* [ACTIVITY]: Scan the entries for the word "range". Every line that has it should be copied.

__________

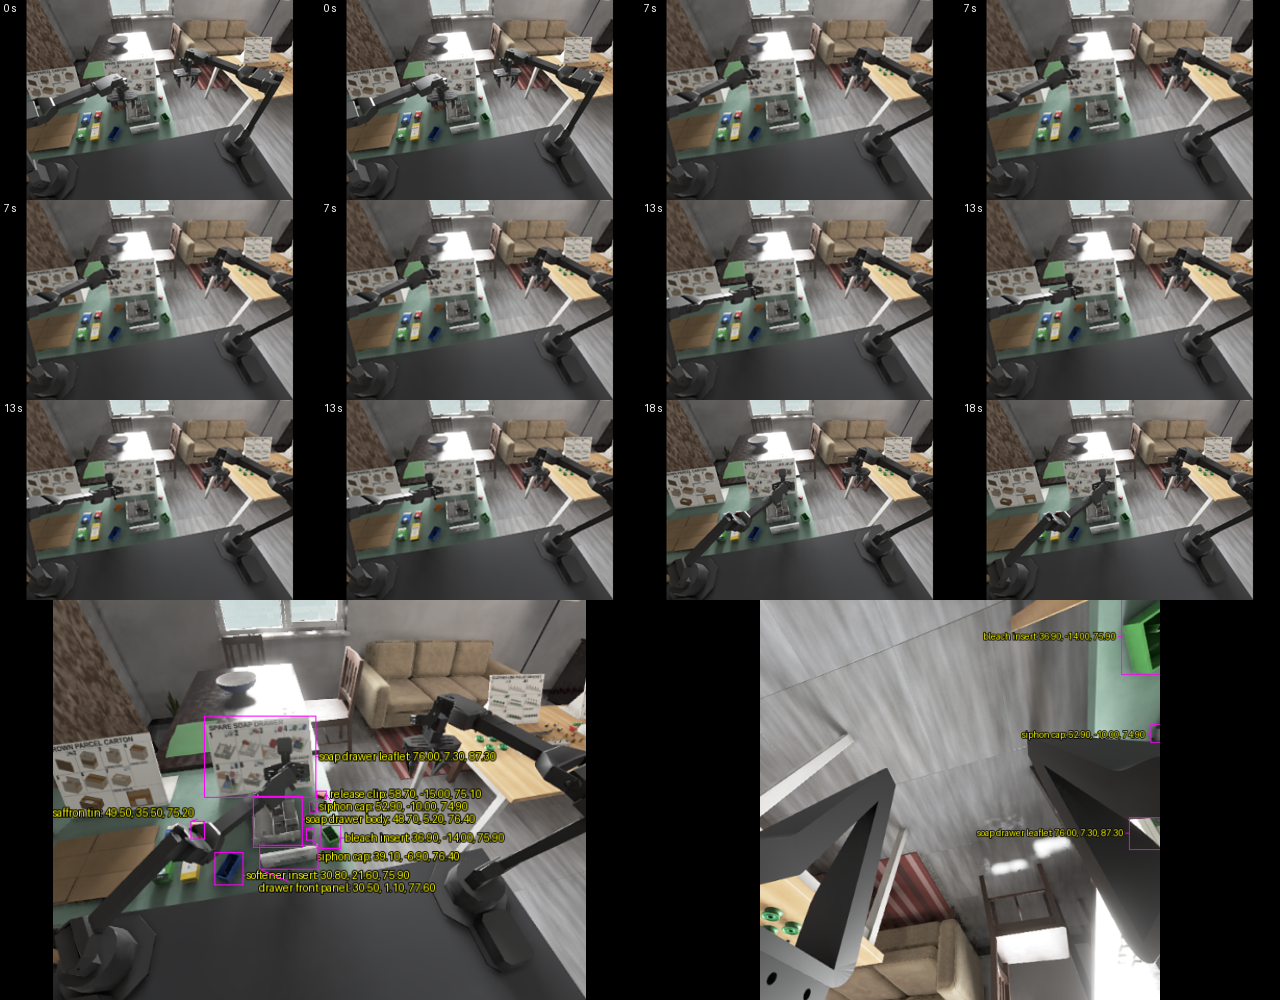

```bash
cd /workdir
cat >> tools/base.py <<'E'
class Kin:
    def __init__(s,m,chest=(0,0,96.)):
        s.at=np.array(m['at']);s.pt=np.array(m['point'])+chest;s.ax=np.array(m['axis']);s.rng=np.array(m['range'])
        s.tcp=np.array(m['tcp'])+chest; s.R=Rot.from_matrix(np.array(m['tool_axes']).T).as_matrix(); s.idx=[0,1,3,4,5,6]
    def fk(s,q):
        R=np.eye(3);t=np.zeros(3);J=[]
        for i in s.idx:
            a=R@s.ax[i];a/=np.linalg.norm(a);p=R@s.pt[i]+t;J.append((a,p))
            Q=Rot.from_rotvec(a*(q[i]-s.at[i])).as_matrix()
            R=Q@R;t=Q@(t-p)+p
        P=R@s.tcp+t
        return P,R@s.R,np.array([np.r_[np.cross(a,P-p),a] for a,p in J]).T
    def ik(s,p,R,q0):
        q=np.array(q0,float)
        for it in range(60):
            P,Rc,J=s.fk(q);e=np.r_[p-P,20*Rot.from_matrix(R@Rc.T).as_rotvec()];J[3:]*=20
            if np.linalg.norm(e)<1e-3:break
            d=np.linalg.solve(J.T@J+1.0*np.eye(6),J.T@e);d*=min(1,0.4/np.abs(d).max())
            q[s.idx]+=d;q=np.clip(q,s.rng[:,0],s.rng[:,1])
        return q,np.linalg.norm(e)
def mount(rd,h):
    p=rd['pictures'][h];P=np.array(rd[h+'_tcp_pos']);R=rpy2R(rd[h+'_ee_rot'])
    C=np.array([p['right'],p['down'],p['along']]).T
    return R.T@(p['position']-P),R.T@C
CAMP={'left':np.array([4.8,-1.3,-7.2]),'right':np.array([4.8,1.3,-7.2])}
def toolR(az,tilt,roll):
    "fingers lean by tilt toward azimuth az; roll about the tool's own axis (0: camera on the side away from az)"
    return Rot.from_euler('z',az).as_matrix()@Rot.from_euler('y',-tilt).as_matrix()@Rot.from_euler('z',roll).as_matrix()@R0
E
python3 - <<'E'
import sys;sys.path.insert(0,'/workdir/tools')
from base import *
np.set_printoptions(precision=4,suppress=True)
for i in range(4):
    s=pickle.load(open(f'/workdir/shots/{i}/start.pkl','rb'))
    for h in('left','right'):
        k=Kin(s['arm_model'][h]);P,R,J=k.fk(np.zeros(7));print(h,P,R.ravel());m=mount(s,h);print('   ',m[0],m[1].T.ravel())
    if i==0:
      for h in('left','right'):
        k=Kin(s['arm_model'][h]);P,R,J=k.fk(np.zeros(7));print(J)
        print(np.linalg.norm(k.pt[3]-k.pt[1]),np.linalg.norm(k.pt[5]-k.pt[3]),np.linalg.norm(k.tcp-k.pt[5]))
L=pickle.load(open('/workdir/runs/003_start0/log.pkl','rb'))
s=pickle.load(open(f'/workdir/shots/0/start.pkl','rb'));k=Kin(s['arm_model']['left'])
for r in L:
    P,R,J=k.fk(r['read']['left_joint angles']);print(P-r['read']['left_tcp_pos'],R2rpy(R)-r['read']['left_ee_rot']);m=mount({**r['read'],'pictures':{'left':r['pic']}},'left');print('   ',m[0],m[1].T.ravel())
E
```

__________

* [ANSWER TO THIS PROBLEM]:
        s.at=np.array(m['at']);s.pt=np.array(m['point'])+chest;s.ax=np.array(m['axis']);s.rng=np.array(m['range'])
        for it in range(60):
for i in range(4):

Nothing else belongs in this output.